Ibu - ibu itu menatap kami semua, dan anak buahku itu tidak menyadari kesalahannya.
“Sudahlah, Nis ajak teman - teman kamu istirahat di belakang.”
“Baiklah Umi” jawabku tanpa semangat karena aku yakin Umi pasti malu pada teman – temannya.
Aku melihat mereka makan, dari cara mereka makan yang berebutan seperti orang - orang yang minta berkah pastinya mereka sudah berhari - hari tidak makan.

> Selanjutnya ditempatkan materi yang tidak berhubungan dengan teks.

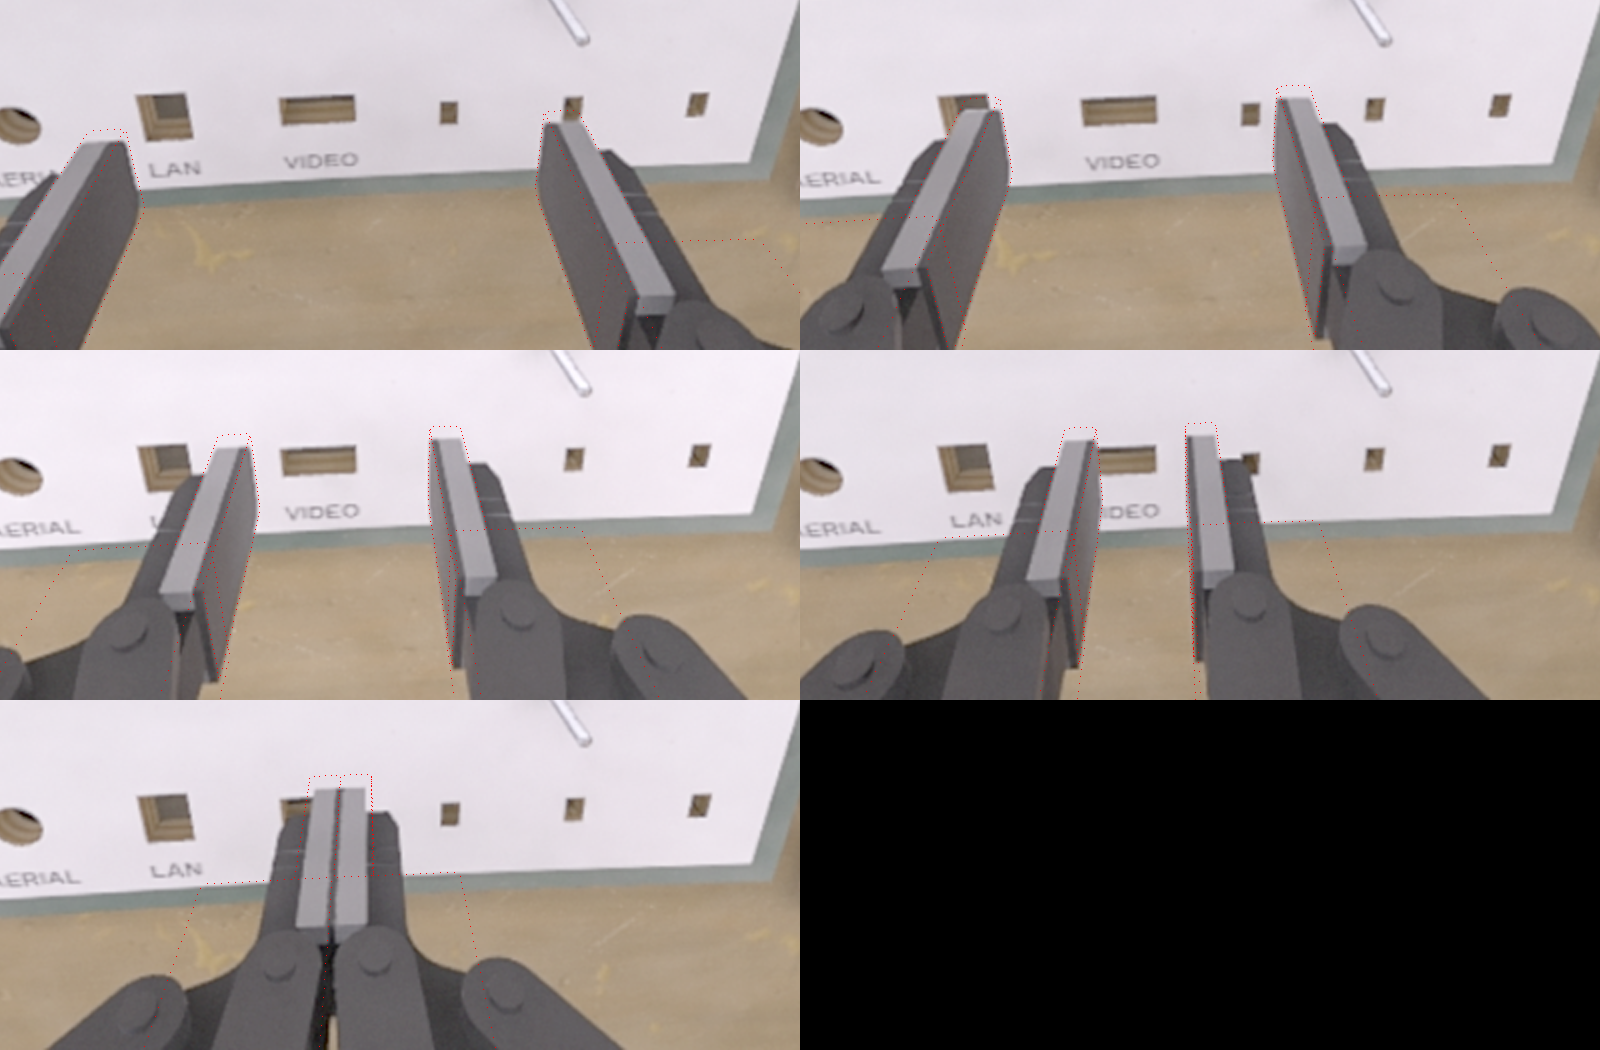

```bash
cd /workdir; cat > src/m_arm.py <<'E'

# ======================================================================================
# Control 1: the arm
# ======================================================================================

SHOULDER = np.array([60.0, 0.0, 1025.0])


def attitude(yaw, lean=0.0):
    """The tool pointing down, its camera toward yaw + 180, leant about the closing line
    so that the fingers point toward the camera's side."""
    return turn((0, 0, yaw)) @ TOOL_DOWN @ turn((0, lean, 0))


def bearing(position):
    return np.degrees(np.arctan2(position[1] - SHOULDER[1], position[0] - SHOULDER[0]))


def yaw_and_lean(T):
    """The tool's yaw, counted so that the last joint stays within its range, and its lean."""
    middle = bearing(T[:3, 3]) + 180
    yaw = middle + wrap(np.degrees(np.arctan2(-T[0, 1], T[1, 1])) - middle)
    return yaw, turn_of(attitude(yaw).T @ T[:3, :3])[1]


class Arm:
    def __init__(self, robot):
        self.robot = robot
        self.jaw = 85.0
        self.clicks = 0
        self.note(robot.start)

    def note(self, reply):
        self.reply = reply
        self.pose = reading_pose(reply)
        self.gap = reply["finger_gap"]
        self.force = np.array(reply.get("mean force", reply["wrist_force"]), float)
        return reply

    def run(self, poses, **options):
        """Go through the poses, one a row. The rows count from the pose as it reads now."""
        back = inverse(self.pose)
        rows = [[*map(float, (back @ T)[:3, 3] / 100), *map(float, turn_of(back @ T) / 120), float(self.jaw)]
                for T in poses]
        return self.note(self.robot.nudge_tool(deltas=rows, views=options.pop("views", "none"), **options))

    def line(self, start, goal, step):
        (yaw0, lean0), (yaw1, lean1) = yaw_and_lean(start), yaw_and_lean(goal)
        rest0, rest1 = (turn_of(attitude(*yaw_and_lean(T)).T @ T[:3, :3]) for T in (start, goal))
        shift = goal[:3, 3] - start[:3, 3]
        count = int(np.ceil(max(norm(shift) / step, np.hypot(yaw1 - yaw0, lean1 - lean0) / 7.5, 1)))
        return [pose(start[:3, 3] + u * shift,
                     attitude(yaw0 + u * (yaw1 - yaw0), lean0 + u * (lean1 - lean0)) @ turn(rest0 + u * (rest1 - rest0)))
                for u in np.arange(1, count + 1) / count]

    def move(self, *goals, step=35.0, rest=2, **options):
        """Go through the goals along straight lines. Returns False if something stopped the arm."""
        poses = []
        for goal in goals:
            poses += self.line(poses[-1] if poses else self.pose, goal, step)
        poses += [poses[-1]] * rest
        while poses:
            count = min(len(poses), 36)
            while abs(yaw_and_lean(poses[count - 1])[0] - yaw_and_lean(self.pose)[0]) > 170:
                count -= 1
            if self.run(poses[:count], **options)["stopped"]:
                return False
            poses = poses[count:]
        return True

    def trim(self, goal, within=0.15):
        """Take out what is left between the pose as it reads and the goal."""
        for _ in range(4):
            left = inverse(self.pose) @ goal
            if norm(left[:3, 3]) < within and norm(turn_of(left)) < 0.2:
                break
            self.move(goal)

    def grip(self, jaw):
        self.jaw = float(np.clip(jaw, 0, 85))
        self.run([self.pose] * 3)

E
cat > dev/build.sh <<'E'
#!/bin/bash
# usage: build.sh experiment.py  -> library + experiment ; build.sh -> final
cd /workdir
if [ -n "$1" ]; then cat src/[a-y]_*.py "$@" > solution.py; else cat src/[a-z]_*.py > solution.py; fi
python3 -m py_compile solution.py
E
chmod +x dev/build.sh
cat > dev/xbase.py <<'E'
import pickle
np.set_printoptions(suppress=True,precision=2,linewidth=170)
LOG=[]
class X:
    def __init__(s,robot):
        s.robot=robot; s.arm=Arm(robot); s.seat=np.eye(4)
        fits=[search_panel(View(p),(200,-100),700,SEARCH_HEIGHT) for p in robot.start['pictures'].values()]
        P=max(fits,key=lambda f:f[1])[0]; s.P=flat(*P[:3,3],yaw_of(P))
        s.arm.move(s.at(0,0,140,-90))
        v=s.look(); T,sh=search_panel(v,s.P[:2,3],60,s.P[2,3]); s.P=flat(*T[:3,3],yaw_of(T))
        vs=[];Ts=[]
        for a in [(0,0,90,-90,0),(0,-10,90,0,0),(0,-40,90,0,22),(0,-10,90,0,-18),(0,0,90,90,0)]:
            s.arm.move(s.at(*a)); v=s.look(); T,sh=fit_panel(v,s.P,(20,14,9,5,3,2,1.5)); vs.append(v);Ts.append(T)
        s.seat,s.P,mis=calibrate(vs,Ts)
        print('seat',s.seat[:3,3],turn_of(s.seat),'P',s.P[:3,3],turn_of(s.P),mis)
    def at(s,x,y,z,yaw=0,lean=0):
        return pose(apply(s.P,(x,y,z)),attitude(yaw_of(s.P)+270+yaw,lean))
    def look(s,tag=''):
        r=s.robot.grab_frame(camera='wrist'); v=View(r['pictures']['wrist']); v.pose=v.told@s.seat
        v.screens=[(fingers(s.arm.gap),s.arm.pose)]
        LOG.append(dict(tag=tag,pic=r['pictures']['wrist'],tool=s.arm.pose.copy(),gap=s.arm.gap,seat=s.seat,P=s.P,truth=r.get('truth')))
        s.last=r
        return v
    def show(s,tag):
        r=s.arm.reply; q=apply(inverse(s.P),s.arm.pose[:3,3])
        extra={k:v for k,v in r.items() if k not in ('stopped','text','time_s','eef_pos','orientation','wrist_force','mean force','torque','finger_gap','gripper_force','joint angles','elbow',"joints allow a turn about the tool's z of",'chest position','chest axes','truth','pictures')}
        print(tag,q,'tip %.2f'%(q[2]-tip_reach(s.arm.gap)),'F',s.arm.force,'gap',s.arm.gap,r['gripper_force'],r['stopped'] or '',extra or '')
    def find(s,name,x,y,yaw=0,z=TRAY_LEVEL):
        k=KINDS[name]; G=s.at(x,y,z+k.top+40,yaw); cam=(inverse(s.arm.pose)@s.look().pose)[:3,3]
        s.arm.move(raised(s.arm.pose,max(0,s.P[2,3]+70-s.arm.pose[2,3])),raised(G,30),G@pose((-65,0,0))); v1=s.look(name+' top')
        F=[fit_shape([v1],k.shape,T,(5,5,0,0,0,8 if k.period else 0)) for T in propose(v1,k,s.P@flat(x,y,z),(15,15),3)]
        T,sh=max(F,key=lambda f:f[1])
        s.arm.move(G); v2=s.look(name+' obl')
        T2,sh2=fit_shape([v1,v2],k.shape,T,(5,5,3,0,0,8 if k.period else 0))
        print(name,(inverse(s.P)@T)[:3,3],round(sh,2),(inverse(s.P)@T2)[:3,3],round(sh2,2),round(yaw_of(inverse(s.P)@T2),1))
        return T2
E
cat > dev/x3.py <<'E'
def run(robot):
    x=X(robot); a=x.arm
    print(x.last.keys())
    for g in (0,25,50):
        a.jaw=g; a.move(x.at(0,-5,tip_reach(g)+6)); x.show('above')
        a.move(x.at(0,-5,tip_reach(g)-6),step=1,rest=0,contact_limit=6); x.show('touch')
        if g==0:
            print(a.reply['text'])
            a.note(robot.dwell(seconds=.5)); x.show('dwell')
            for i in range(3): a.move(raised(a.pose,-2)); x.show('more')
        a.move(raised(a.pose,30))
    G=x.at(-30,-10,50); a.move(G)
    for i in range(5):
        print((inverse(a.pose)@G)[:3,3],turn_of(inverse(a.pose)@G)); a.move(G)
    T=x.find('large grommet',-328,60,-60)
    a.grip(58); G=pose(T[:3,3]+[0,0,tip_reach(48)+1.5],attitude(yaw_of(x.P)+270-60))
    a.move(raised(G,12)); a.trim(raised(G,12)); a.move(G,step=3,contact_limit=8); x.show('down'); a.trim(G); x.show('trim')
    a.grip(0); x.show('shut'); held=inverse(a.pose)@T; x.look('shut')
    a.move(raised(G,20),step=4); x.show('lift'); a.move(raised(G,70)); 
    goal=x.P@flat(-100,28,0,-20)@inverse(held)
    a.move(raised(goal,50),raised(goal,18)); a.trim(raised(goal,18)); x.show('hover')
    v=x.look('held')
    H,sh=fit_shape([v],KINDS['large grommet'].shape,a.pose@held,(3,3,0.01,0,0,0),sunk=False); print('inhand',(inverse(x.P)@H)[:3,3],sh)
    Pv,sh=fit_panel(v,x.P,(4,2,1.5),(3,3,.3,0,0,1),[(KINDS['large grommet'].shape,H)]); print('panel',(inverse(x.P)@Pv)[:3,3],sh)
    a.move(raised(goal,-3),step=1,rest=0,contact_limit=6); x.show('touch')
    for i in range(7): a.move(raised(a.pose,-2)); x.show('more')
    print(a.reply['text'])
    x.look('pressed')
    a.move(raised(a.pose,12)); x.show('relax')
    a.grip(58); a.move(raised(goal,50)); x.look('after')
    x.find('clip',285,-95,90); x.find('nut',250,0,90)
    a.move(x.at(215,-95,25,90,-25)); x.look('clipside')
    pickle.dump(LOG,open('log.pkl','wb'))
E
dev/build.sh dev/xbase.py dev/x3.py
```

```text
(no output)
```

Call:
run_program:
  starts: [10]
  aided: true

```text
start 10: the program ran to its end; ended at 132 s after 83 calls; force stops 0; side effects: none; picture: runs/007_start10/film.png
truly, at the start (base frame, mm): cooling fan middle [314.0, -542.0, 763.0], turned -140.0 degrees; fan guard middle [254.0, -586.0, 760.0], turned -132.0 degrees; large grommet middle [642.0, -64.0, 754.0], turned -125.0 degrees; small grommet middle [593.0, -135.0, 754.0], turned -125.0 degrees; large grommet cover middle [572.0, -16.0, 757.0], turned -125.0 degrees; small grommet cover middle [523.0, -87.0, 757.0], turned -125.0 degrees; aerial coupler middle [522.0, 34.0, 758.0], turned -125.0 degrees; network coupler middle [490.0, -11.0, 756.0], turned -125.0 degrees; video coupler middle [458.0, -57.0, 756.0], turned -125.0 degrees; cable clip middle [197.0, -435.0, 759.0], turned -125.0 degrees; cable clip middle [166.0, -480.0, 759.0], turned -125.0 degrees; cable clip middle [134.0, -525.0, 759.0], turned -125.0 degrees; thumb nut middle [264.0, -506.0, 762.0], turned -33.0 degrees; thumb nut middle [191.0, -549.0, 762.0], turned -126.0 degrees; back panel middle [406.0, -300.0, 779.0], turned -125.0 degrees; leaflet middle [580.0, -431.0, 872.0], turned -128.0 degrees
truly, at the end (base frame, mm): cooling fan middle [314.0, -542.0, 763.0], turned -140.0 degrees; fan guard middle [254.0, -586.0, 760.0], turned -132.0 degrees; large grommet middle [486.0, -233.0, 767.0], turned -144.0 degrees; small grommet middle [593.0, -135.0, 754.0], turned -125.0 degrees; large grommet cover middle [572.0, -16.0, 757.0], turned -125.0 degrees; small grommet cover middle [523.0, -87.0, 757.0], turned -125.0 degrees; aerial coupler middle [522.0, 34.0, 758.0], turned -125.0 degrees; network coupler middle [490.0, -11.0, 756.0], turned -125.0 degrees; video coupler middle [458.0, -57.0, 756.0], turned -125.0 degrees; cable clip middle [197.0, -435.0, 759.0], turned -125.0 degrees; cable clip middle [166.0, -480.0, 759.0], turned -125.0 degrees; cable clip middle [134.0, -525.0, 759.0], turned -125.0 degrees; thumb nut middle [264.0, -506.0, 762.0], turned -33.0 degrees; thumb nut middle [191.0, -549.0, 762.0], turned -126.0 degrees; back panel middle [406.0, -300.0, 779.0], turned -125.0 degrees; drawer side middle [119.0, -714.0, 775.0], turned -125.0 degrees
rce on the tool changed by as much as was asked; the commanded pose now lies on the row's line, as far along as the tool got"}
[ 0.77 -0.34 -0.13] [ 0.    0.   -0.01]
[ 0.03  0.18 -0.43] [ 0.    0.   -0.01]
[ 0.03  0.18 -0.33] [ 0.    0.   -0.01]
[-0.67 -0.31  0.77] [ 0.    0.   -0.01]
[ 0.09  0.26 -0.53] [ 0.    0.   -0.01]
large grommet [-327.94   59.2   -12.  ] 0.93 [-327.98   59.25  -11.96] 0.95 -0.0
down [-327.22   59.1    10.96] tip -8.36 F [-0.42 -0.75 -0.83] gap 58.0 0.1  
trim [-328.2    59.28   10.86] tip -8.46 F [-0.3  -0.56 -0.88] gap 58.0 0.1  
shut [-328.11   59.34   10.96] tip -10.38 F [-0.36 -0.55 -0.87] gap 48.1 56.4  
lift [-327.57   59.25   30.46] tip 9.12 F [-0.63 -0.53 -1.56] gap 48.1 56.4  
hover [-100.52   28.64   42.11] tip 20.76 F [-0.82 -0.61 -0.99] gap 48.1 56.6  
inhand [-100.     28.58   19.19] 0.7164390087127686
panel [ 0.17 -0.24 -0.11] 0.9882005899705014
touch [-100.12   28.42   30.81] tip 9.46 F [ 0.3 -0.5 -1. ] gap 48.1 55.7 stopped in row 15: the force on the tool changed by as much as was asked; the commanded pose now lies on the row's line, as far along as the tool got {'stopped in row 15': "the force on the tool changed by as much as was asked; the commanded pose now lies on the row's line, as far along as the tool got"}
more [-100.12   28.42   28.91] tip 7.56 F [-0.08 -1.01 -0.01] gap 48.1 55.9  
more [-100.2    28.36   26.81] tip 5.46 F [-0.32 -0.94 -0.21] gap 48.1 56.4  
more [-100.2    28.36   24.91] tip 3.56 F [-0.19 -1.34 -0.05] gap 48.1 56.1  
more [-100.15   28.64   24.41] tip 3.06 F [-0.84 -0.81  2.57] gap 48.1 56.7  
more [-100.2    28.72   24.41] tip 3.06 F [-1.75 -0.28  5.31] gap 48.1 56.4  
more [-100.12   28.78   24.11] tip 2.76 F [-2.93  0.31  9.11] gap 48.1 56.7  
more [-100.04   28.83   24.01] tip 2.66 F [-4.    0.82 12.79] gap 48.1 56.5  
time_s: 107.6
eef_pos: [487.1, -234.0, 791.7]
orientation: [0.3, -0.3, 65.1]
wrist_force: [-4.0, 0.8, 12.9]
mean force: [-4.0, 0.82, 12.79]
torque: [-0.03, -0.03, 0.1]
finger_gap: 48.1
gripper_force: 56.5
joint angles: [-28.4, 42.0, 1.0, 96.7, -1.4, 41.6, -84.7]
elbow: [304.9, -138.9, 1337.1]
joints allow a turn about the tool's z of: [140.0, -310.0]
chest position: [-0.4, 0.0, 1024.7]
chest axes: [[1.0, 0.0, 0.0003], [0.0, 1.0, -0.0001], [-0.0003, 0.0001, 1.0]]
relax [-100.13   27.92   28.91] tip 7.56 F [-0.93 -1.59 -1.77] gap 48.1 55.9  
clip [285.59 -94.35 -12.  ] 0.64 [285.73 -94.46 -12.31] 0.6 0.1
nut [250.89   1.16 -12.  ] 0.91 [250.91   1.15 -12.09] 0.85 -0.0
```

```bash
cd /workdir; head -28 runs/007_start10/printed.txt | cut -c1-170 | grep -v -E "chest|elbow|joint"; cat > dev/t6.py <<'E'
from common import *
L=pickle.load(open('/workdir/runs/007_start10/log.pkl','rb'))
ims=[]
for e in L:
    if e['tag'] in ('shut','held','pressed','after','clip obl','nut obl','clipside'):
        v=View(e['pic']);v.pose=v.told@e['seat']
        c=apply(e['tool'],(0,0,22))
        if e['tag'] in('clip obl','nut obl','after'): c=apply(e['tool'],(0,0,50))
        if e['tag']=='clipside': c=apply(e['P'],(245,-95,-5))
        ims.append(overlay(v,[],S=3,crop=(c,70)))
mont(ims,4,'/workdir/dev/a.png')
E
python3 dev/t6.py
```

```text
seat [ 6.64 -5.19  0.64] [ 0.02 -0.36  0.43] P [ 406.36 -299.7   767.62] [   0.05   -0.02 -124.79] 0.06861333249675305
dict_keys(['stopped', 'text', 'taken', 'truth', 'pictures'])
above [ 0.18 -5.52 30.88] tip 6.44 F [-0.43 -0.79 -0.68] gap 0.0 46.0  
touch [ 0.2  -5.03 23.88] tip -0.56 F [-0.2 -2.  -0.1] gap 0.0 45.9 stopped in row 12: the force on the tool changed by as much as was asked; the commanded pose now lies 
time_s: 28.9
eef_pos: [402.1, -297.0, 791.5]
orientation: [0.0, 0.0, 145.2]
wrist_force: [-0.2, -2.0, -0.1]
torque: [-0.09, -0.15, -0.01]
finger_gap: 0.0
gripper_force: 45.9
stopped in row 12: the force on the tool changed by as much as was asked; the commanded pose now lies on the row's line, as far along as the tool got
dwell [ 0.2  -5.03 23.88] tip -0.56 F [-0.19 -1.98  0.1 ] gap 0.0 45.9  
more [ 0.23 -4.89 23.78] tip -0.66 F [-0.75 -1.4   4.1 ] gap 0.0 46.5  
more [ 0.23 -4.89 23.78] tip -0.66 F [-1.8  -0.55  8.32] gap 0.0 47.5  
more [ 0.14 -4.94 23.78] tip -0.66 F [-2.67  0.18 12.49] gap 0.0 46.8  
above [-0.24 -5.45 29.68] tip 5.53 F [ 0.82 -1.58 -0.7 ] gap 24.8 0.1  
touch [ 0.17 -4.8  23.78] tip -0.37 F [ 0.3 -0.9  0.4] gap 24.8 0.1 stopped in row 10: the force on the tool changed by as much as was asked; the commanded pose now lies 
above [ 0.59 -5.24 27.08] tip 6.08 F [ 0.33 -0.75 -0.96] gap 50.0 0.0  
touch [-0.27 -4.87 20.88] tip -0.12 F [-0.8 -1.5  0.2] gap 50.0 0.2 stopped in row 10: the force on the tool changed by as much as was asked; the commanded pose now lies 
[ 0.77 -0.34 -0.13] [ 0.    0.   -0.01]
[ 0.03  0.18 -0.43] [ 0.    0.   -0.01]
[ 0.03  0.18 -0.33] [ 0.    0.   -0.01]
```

“Setelah kalian makan cepetan balik ke Jakarta, kalian tuh bikin malu aku aja tau gak?”
“Tapi kan bos Jakarta jauh.”
“Udah aku bilang jangan panggil bos.”
“Tapi rasanya aneh kalo kita manggilnya Nisa, kaya anak pengajian aja.”
“Maksudnya apa kamu ngomong kaya gitu? Gini - gini aku udah bisa ngaji. Udah pokoknya kalian harus segera cabut dari sini.”
“Bos kita nginep deh di sini bareng semalem, kita kan cape.”
“Kalian pikir ini hotel? Gak bisa. Pokoknya kalian harus segera pergi! Kalo Amir sampe marah kalian mau bertanggungjawab?”
Iwan meletakkan piring yang masih berisi nasi dan lauknya.
“Bos benar, seharusnya kita gak mengganggu kehidupan bos yang sudah tenang, maafin kita - kita yah bos” Iwan berdiri diikuti yang lainnya.
“Jadi kita percuma dong jauh - jauh kesini” ujar salah satu anak buahku putus harapan.
“Mungkin kita harus berjalan sendiri - sendiri, kesetiaan kita pada bos ternyata hanya membuat hidupnya susah. Sekarang kalian tentukan jalan masing – masing.”
“Lo sendiri mau kemana Wan?”
“Mungkin gue akan pulang kampung dan jadi petani saja.”
“Seharusnya Lo jadi preman pasar Wan.”
“Maaf yah teman – teman, gue gak bisa menyalurkan aspirasi kalian dengan baik.”
Mereka semua memeluk Iwan, lalu menatapku dan hendak memelukku.
“Boleh kan bos kami memeluk bos sebagai tanda perpisahan?”
“Gak!”
“Ayolah bos untuk yang terakhir kalinya.”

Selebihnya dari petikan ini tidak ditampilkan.